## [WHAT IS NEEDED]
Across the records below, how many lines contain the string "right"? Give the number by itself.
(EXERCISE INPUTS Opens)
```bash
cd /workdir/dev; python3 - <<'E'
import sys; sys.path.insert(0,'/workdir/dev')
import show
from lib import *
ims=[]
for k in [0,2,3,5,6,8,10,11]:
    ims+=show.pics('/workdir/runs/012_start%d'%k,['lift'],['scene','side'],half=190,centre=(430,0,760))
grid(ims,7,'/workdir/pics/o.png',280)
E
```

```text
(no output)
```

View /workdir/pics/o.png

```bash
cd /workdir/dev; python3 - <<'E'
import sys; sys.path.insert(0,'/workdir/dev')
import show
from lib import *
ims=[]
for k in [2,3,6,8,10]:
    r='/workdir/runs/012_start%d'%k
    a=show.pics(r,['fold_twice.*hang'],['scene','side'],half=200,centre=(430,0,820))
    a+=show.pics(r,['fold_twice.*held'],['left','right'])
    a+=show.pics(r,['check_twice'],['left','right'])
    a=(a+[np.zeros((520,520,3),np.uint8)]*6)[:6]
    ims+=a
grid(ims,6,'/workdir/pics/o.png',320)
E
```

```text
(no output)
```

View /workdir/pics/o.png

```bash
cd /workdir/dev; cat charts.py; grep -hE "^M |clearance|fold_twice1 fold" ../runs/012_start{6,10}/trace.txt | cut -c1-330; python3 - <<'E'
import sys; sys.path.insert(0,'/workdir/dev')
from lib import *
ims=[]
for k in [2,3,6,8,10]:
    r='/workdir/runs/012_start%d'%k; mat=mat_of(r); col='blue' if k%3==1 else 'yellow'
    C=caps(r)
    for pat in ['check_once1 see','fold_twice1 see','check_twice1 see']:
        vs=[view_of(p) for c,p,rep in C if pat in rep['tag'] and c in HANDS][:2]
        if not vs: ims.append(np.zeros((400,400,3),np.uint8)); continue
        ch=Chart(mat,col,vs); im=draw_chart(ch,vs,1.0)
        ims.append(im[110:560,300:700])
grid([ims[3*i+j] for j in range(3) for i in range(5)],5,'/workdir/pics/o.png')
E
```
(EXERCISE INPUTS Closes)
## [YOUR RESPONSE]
2